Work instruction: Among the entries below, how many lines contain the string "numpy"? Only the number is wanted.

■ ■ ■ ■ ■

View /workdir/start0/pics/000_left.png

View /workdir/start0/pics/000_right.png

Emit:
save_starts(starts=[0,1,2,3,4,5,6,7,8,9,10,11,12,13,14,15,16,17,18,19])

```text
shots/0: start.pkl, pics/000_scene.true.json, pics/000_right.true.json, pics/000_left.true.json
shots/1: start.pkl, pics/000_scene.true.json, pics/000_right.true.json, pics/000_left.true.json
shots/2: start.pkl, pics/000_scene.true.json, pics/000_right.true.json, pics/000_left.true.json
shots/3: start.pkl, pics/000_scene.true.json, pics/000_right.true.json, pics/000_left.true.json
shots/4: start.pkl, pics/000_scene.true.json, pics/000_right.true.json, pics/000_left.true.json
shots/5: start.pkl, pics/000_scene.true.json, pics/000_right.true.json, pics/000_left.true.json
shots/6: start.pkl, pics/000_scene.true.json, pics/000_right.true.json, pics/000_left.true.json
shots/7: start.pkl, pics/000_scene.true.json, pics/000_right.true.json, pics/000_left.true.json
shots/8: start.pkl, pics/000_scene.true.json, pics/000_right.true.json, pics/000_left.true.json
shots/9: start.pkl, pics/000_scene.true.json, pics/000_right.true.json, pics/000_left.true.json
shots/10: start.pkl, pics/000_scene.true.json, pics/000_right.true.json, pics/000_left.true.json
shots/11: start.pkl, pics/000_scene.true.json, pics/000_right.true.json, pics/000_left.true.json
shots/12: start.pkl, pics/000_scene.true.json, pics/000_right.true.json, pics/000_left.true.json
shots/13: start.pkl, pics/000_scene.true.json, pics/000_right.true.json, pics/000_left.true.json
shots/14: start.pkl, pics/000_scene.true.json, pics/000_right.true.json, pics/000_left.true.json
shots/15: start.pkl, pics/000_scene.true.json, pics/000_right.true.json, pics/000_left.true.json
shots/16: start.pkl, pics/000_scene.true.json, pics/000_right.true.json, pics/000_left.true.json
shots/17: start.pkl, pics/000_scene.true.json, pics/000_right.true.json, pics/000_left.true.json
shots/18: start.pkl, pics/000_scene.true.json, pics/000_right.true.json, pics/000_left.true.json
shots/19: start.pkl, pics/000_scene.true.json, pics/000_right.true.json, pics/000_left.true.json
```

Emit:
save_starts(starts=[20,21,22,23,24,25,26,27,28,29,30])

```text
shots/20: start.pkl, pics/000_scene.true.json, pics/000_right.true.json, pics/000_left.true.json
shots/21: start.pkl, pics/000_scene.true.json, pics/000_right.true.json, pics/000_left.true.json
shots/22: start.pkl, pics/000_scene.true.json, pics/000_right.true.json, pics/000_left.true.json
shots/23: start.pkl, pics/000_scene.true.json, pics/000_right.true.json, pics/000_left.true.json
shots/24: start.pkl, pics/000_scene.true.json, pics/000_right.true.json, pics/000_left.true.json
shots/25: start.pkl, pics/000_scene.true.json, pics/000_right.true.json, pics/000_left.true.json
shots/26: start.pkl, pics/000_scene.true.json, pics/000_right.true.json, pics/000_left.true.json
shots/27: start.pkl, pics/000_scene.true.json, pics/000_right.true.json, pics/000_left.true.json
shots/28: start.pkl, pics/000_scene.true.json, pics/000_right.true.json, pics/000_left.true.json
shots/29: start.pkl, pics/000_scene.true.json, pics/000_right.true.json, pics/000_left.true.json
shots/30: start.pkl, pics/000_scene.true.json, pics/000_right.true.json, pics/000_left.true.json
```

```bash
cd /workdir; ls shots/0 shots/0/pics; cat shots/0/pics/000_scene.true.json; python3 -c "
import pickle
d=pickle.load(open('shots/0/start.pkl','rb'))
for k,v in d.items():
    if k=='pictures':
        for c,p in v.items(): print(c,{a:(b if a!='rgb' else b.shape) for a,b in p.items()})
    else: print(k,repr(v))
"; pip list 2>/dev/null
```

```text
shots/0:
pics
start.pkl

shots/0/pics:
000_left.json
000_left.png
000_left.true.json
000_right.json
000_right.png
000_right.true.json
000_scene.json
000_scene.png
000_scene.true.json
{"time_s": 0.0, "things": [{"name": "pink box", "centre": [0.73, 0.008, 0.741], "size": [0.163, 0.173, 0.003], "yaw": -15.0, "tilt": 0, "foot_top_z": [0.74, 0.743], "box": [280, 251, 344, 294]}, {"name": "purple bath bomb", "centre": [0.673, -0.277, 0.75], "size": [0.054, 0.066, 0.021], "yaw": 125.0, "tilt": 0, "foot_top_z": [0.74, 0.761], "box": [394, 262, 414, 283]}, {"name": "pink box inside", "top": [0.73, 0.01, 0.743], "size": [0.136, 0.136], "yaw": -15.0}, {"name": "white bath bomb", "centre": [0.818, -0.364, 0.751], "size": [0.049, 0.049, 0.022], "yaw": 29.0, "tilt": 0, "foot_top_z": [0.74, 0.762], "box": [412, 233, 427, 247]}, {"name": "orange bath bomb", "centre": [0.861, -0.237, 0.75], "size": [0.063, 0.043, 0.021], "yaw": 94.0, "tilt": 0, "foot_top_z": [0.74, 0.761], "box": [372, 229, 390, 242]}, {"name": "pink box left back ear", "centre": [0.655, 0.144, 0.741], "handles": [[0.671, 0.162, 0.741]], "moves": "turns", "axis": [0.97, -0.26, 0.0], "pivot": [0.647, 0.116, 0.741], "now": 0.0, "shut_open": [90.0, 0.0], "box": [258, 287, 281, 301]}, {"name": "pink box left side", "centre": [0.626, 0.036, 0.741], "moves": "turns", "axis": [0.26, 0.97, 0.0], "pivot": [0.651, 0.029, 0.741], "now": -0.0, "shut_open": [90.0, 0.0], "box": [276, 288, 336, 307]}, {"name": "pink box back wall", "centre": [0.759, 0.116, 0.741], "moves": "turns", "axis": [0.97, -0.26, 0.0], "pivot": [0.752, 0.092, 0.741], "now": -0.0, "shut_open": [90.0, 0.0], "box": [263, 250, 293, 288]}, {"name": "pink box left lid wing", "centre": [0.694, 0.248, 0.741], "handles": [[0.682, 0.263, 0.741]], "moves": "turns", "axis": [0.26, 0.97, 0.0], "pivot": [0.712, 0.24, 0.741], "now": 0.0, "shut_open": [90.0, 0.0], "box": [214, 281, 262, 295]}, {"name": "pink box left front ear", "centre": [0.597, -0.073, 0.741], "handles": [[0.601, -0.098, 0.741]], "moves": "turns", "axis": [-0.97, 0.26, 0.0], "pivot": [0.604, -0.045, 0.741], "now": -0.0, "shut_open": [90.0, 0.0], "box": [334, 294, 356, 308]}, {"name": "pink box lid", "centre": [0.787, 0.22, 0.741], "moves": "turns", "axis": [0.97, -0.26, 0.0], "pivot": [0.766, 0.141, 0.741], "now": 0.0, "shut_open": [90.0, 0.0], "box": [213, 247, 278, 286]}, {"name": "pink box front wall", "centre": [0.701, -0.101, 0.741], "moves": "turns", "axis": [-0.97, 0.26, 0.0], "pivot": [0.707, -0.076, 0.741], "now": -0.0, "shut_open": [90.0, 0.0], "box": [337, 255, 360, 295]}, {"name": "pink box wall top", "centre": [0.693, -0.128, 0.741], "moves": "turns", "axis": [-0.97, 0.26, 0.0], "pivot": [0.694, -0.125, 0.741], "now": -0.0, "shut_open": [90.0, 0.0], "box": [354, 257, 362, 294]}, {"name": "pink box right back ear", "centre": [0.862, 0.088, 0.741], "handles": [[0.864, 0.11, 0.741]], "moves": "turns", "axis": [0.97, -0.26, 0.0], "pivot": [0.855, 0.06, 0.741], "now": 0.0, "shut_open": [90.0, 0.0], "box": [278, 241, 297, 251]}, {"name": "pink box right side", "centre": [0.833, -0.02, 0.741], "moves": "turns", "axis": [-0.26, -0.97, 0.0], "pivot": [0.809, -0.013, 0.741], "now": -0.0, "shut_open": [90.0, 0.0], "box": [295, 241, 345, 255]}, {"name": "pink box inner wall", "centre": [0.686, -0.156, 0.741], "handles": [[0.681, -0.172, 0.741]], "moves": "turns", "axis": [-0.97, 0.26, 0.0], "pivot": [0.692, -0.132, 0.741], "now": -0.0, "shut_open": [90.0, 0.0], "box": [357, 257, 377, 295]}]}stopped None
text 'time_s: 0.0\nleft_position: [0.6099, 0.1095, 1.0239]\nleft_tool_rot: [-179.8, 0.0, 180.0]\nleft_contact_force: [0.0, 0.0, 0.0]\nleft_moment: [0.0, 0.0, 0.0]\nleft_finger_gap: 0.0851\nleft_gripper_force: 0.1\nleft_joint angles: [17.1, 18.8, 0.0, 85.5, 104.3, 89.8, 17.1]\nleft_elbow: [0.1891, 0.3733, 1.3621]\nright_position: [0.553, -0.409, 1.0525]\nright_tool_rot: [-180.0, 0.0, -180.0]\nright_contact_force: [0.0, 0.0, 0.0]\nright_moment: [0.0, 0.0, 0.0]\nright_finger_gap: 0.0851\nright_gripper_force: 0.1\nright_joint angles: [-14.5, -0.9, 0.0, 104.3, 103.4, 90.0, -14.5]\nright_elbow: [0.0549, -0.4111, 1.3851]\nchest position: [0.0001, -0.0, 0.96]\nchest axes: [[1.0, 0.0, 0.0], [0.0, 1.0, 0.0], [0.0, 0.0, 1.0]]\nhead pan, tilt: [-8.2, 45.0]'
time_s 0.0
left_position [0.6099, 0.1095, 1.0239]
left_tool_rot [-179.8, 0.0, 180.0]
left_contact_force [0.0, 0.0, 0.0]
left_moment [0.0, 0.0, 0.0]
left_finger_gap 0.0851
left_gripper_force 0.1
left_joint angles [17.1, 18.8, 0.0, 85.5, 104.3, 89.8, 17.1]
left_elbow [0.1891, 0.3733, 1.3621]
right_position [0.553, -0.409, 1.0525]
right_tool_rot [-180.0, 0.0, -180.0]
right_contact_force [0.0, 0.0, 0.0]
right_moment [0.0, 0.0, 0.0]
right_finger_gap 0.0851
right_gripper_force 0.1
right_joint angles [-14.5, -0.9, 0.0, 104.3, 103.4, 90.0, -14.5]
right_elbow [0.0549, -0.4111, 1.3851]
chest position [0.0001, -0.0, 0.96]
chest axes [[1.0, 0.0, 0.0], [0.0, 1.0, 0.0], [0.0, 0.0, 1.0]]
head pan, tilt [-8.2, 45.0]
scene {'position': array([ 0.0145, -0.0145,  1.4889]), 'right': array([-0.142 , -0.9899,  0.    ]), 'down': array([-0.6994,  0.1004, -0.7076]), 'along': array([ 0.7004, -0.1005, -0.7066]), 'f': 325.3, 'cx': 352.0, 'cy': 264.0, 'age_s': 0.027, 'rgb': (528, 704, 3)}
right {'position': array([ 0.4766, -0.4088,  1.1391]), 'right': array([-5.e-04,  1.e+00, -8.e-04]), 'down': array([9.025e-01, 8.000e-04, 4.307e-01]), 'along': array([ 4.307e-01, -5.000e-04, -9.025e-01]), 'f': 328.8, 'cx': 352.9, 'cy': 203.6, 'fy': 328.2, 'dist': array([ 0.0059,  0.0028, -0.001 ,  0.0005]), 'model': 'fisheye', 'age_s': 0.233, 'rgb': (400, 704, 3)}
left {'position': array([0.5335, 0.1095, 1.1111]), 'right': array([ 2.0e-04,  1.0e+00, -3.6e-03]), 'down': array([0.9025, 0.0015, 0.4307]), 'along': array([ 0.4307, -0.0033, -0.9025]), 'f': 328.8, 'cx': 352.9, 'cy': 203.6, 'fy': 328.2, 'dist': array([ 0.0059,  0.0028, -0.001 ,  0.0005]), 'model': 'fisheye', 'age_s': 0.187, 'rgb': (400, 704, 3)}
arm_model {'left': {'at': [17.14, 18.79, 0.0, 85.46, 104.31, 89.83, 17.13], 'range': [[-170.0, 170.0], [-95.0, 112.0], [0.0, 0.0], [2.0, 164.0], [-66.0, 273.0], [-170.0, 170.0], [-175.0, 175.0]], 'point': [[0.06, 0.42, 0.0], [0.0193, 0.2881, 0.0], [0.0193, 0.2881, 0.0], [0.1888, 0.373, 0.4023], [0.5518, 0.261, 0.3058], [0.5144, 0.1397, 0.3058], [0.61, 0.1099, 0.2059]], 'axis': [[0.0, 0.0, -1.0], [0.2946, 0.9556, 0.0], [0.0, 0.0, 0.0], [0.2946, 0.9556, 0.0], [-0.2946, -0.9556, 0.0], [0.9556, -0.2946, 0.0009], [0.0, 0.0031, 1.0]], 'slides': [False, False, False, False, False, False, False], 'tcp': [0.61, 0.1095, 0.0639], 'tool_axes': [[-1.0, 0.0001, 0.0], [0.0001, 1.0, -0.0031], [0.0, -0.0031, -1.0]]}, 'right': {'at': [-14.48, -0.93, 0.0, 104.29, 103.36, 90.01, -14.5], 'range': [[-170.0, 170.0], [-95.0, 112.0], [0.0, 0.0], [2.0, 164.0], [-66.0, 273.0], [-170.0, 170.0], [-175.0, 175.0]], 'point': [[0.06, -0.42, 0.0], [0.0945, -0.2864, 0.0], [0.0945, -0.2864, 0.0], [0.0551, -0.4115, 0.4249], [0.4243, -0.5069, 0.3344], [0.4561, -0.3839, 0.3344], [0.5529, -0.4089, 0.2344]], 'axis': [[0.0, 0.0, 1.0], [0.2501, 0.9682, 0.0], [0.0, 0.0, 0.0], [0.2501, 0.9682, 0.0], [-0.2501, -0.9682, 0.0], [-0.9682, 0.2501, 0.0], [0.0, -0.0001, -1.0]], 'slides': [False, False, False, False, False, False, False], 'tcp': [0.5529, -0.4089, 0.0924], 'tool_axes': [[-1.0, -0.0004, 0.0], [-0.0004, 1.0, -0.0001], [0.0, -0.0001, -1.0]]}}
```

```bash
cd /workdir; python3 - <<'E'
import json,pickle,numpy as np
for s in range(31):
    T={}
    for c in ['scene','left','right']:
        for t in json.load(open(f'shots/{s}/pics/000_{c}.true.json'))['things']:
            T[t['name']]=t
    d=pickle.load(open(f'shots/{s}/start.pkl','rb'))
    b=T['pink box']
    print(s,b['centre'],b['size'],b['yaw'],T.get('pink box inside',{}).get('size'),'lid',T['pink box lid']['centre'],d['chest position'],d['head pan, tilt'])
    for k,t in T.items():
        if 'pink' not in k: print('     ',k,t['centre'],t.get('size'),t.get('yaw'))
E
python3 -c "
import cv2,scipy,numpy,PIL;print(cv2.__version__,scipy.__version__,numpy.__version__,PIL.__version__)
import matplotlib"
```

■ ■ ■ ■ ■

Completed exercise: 2